Saturday, December 15, 2012


If you’ve heard clucking sounds as you’ve gone about your rounds of late, don’t be alarmed. It’s probably just some of baseball’s chickens coming home to roost during sportswriter voting in the Baseball Hall of Fame’s 2013 election.
            Ordinarily the vote would be occasion for celebration, especially this year with Barry Bonds, Roger Clemens and Sammy Sosa on the ballot for the first time.  Bonds was far and away the best batsman of his time and Clemens was, maybe, the best pitcher. Sosa was the best hitter in the long and rich (but, alas, trophy-short) history of the Chicago Cubs.  Based on their stats each would be a shoo-in for the Hall, the unanimous or near-unanimous choice of adoring scribes. There hasn’t been such a stellar candidate class in years.
           What we’ve got instead, though, is a debate about the suitability of the three for a place among their sport’s immortals.  Substantial evidence has linked each to the use of performance-enhancing drugs during their seasons of greatest productivity, drugs that were and are illegal without prescriptions and banned by baseball’s rules. Their accomplishments have been called into question, as have their characters. It’s not pretty from any angle.
           Baseball’s overseers have no one but themselves to blame for this.

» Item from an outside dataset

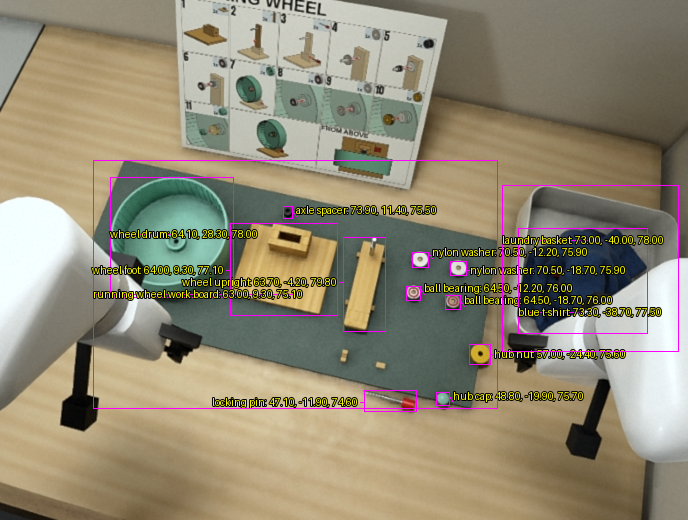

From the early 1990s until 2005—a period I call the HITS (for “Heads In The Sand”) Era-- they closed their eyes to the steroids use that warped their game on the field and in the record books. Their blindness was willful; after Associated Press reporter Steve Wilstein spotted a hormone-laced dietary supplement on an open shelf in Mark McGwire’s St. Louis Cardinals’ locker during his 70-home-run drive in 1998, no one could claim he didn’t know what was going on, but seven more years passed before real tests were instituted. ”Chicks love the long ball,” was the mantra of the day, but team owners and the players-union’s leaders loved it more.

 Indeed, their devotion amounted to an addiction, and now it’s up to the 600 or so present or former baseball writers who form the Hall of Fame elector group to sort out the fallout from the habit. I’m one of them.

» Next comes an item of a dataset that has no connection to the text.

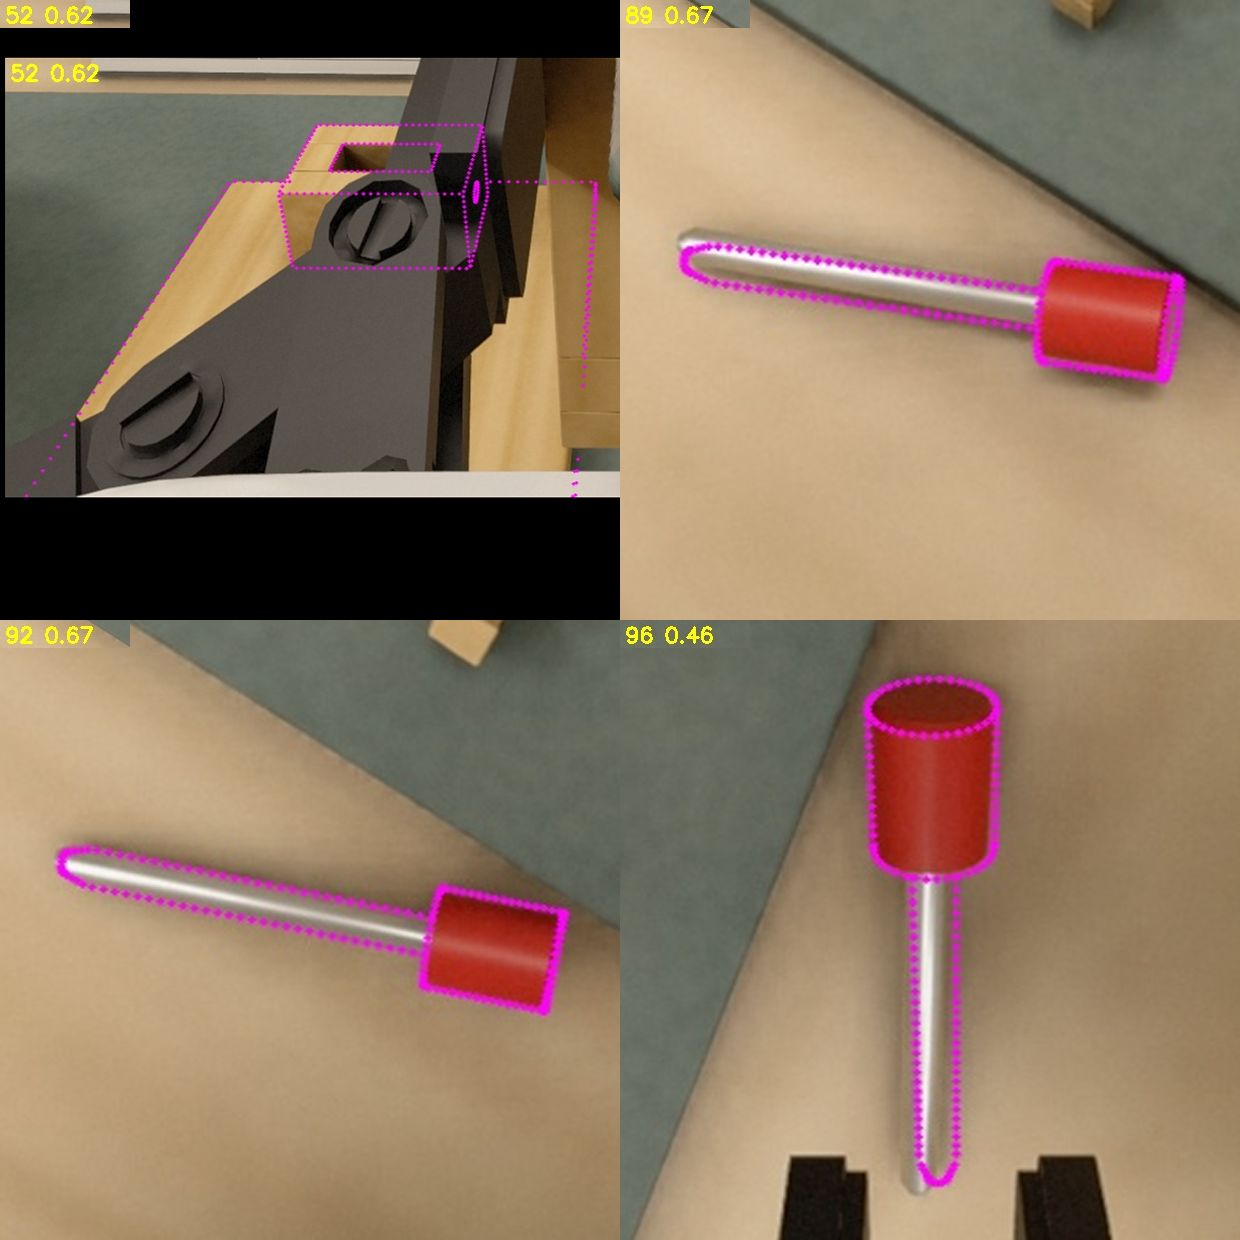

 So far, the verdict has been clear: cheaters have no place on the plaque wall in the Cooperstown shrine. Exhibits A and B for this have been the fate of known dopers McGwire (by his own belated admission) and Rafael Palmeiro, who failed a drug test in 2005 just months after testifying to Congress than he never used. Both have ample H of F credentials but in their combined eight years on the ballot neither has come close to reaching the 75% vote needed for induction. McGwire topped out at 23.7% in 2010, Palmeiro at 12.6% last year.

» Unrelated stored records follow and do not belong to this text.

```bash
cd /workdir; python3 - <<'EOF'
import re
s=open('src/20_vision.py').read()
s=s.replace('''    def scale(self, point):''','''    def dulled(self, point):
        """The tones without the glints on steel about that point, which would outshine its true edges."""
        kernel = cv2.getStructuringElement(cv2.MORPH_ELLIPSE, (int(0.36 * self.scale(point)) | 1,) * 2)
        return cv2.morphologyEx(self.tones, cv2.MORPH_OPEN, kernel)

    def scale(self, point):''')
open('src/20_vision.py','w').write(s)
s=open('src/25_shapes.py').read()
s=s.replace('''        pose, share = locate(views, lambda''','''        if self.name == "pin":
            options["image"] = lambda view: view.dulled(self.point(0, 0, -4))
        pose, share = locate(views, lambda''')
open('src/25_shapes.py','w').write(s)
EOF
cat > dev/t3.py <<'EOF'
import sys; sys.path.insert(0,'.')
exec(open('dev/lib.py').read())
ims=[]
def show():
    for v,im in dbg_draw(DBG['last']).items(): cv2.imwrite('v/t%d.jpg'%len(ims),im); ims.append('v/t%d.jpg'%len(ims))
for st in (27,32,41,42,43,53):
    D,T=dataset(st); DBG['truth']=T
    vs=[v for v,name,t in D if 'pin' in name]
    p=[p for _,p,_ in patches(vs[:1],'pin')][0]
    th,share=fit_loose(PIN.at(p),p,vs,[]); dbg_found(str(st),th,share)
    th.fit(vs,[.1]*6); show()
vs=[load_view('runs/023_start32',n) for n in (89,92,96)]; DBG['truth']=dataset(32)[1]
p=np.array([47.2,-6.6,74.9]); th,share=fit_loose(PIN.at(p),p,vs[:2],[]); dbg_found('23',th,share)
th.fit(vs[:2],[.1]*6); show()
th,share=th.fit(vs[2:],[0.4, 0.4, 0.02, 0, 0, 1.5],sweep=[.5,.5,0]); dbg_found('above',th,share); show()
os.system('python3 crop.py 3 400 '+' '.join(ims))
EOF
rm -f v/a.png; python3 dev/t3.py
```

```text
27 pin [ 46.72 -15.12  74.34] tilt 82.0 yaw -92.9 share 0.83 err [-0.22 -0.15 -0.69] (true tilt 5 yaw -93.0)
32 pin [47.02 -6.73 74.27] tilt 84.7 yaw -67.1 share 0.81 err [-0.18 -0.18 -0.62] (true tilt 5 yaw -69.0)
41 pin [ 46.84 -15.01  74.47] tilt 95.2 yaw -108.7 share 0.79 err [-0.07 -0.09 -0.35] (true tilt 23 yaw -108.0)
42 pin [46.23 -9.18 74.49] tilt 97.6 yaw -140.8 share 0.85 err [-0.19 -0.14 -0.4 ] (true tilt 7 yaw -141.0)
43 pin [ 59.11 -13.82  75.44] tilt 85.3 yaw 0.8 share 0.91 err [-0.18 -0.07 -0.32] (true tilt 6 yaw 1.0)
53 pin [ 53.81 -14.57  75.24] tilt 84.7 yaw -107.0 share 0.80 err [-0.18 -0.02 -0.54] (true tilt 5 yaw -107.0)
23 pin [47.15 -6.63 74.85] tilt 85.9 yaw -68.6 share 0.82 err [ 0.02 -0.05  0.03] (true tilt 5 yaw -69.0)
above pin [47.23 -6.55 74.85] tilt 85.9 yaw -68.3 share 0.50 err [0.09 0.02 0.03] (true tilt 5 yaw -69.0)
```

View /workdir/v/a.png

One argument for admitting the dope-connected to the Hall is that everyone was doing it when they played. From the evidence I’ve seen that’s not true; when I was a locker-room regular during HITS I asked more than a few executives, managers and veteran players for their confidential estimates of player drug use, and most put it at about one third.  The other argument—raised strongest in the cases of Bonds, Clemens and Sosa—is that they were so good they deserve entry anyway, but by me that’s unprovable and therefore unconvincing.

In baseball there’s cheating and cheating, and theirs was the wrong sort. It’s one thing for a fielder who traps a fly ball to raise it in triumph as though he’d made a catch, it’s quite another to cold-bloodedly weigh risks and rewards and choose to shoot up. Bonds, Clemens and Sosa all were richly rewarded for their decisions (each was paid between $15 million and $19 million a year in the latter stages of their very lucrative careers), and no one is asking for a refund or trying to erase their records. But no one has a right to a perfect life, and now a bill is coming due.

So I won’t be voting for the three this time around and, apparently, neither will most of my colleagues; in an AP poll of Hall electors two weeks ago (I wasn’t asked), just 48% said they’d include Bonds on their ballots, 43% said they’d list Clemens and 18% yessed Sosa. If that’s as accurate as the presidential-election polls, none of the three will be making an induction speech in July.

 They’re not the only ones on the ballot, though, and this year’s field has extraordinarily depth. I’ll be voting for three first-time listees: Craig Biggio, Mike Piazza and Curt Schilling. Biggio was a gritty little guy who topped the magic 3,000-hits mark in his 20-season Houston Astros’ career while winning Golden Gloves at second base. Piazza was among the best-hitting catchers ever whose 396 home runs (of his 427) is a record for someone at the testing position. Schilling’s 3,116 career strikeouts are 15th on the all-time list and he had a 60% regular-season winning percentage (216-146). What’s more, he was brilliant in the post-season, where he posted an 11-2 record and 2.23 ERA in 19 starts.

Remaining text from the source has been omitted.